As regards the sustainability of the social development model, the Italian housing market is highly inflexible, which risks undermining the ability to provide an adequate response to the needs of society, mainly because of poor liquidity in the rental segment and the fact that prices no longer represent the crossover between supply and demand. In this context, the housing issue has an ever more important effect on urban structures.

The burden of housing costs – both in terms of buying and renting – leads to a progressive displacement of the population towards towns on the outskirts of major urban areas, generating new problems related to:

  • the "consumption of the city” and the adequacy of transport infrastructure
  • and the social infrastructure of neighbouring towns.

This process conflicts both with the existence of a “hidden” urban residential availability (unused or used through black-market renting) and with the potential availability of new housing arising from the transformation and renovation of existing publicly-owned buildings.


Rethinking the residential market

This background reveals a profound need to rethink the residential market as a whole, via a true paradigm shift whereby home ownership regains a key role in societal development and solutions are developed that – without infringing on public finance requirements – are available to a wide spectrum of people, including those facing housing problems.

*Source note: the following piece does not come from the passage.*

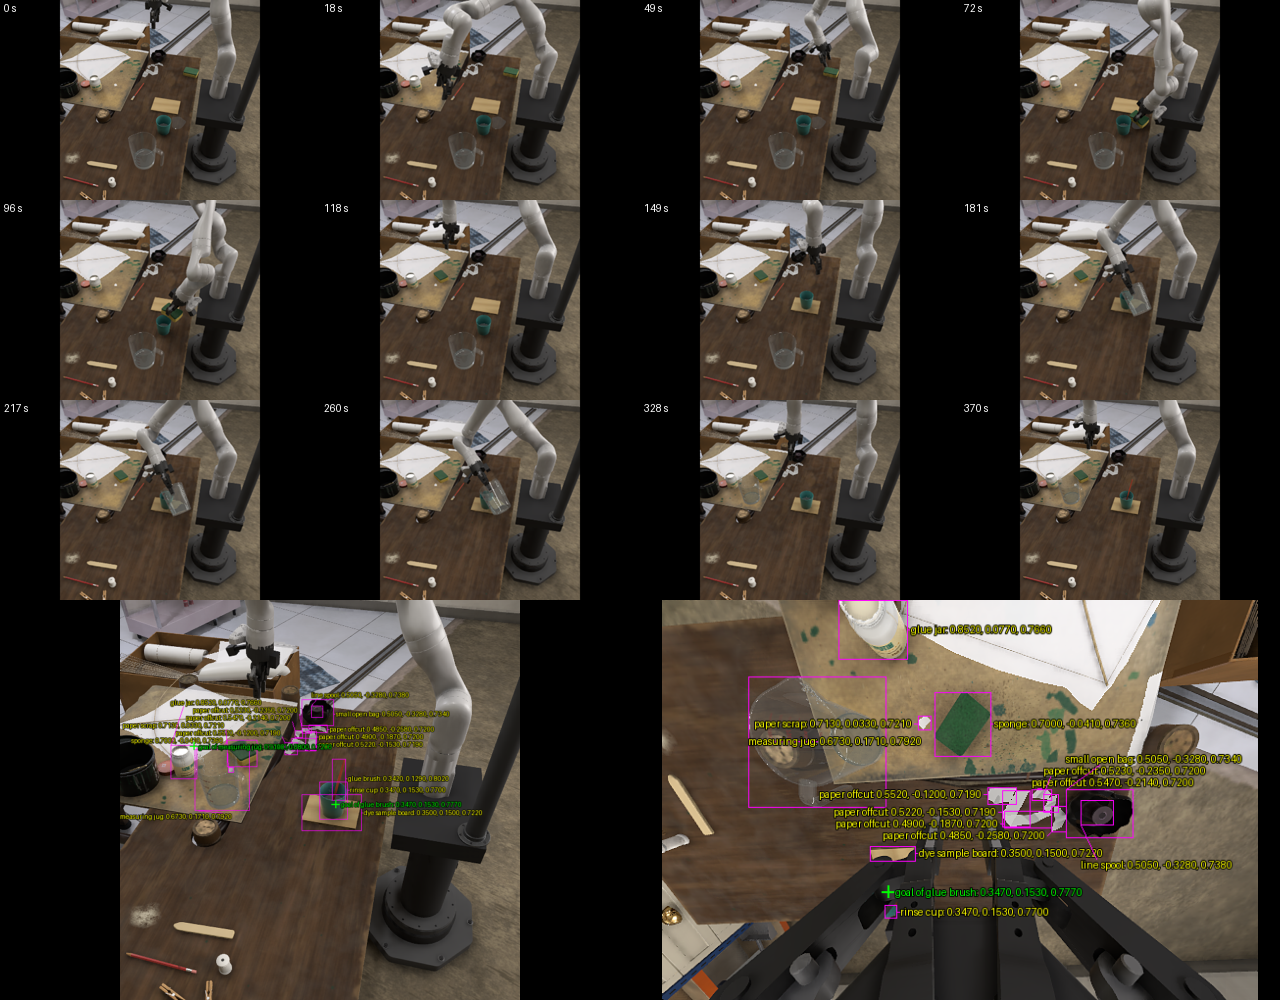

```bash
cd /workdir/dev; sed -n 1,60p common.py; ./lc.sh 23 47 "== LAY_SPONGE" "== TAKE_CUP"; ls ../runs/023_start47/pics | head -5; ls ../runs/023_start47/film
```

Social housing presents an opportunity against the background of a public residential housing supply characterised by a progressive decline in state resources, the abandonment of structural policies in favour of one-off interventions and the transfer of implementing powers to the regions.

Inefficiencies in the management and sale of public property have also meant it has not been possible to drive the processes that could generate sufficient resources to ensure housing at affordable prices for the various sections of the population affected by problems accessing the property market.

The “National Housing Plan” marked an initial turning point, at least in terms of approach: central appropriations and a new paradigm for scheme selection have incentivised the involvement of private investors and the mobilisation of various levels of government, in a public-private partnership approach for building social housing. At the same time, the social housing option began to emerge.

Despite the emergency situation, however, the State Audit Court has found that the actual implementation of the 2008-2009 plan has been anything but quick: the slowness of administrative processes, the extreme regional disparities in the implementation of national legislation and lack of central direction have prevented even a minimum of commonality in the planning and economic-financial aspects of the schemes, slowing implementation.

In recent years, with the approval of the final rankings of the proposals and the launch of the FIA, there has, however, been a more complete definition of the investment commitments, project identification and, at least in part, housing construction.

In this regard, however, it should be noted that while the integrated system of real estate funds has been a success, it may not be a complete answer to the housing issue in Italy.

In fact it is worth remembering that social housing – since it is designed for people without “precarious” incomes and involves sub-market rents that are instead determined according to the economic and financial sustainability of the initiatives – caters mainly to the so-called grey area and not to the segment of the population whose needs require broader and more comprehensive initiatives from central and local governments.

An initial response to some of these issues seems to come from the new measures launched by the Government (Law 80/2014) to support rent-controlled lets, promote the recovery and rationalisation of existing public housing, and to support the supply of social housing.

With all of this in mind, real estate funds can provide a way to identify best practices in Italy, both in terms of process (the financial structures for performing the works, including through greater use of forms of partnership) and in terms of product (the best projects from the point of view of the quality of the building with particular focus on environmental, energy and social aspects).